Cancer that starts in another part of the body and spreads to the lymph nodes is called metastasis, which is important for clinicians to judge the development of cancer.

However, the current MRI screening methods are time-consuming and can not identify all the lymph nodes in the scan regions, lowering the detection accuracy.

A single lymph node occupies less than one-thousandth of an MRI sample, and it is easily confused with blood vessels and other tissues, said lead researcher Gao Xin, of the Suzhou Institute of Biomedical Engineering and Technology under the Chinese Academy of Sciences.

“Even an experienced radiologist has to spend three to 10 minutes examining lymph nodes on one sample, and each case needs approximately 20 samples.”

“For small lymph nodes with a diameter of less than 5 mm, the detection accuracy is always less than 70 percent,” Gao added.

Based on MRI image data selected from 293 patients with rectal cancer at the Sixth Affiliated Hospital of Sun Yat-Sen University from 2013 to 2016, researchers developed the AI-assisted screening model.

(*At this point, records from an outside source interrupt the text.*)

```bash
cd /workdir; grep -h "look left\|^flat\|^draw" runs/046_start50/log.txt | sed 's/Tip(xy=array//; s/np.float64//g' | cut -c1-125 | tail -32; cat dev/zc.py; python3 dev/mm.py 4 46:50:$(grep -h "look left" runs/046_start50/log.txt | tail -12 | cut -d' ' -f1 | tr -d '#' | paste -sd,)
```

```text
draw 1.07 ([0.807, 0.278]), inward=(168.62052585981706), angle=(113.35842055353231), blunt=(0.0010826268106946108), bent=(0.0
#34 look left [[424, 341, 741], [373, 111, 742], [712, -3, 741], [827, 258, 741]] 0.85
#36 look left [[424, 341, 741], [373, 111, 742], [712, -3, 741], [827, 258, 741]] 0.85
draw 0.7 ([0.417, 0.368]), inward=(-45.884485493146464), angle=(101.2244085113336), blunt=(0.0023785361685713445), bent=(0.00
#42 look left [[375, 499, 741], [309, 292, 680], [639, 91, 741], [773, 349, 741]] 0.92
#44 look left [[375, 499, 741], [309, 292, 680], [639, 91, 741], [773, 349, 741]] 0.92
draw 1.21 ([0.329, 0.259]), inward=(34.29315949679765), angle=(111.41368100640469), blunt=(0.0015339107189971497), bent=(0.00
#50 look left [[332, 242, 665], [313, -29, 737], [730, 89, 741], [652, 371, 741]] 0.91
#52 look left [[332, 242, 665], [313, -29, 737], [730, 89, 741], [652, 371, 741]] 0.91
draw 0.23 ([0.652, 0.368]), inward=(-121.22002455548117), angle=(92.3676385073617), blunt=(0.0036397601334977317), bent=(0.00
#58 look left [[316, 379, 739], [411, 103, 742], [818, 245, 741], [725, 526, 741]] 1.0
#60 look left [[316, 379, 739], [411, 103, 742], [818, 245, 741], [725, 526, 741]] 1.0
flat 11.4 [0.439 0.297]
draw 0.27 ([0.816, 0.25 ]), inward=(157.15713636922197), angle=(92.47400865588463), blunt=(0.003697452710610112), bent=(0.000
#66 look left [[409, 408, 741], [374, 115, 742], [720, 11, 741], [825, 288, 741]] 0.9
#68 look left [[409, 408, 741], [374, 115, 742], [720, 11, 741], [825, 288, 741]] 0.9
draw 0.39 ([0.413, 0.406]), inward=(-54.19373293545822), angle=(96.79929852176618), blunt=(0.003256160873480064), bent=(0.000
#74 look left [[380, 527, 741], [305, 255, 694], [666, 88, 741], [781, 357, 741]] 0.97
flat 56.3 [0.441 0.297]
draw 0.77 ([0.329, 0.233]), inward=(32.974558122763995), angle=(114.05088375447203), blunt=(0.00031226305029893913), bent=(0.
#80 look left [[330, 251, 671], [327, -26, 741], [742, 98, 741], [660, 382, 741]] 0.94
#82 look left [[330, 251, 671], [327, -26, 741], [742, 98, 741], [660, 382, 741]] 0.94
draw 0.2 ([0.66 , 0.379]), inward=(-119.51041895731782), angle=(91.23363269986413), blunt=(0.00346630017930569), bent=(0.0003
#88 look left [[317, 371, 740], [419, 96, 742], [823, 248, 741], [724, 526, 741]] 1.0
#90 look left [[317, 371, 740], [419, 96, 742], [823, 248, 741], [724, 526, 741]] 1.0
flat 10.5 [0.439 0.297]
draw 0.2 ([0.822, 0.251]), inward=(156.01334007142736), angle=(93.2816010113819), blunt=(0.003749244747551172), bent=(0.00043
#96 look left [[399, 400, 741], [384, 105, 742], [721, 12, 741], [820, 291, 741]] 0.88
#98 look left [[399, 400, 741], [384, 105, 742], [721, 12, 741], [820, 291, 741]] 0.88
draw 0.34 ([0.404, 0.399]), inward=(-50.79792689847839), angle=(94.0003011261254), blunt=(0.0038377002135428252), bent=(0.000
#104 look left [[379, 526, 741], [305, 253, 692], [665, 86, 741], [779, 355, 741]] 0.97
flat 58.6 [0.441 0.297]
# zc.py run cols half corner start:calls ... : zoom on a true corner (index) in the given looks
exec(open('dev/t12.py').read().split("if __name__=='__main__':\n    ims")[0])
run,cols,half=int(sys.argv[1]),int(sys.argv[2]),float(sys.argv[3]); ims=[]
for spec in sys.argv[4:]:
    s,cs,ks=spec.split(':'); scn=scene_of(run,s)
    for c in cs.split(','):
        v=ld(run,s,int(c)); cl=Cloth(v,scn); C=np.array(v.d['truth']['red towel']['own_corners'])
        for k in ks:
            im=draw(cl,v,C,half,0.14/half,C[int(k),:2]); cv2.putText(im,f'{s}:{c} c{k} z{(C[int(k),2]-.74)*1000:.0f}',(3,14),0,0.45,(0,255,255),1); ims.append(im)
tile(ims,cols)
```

This turned detection experiences, accumulated by experts, into algorithms. The AI can detect the lymph nodes by a higher percentage, with only 1.37 seconds on each sample. This is 100 times faster than human detection.

The researchers tested the AI model in patients at four medical centers in Guangzhou, Beijing, Suzhou and Guizhou, and compared its results with those of four Chinese radiologists, specializing in gastrointestinal diseases. The results showed that it can accurately identify 3-mm-diameter lymph nodes with a detection accuracy of 80 percent.

The results were recently published in the journal EBioMedicine under The Lancet. Researchers from the University of Wisconsin School of Medicine and Public Health also participated in the study.

The AI model can also be used to detect metastatic cancers in other human organs or tissue, according to Gao.

“We believe the AI-assisted screening model can save a great deal of manual labor and improve clinical efficiency, which will benefit more patients,” said Gao.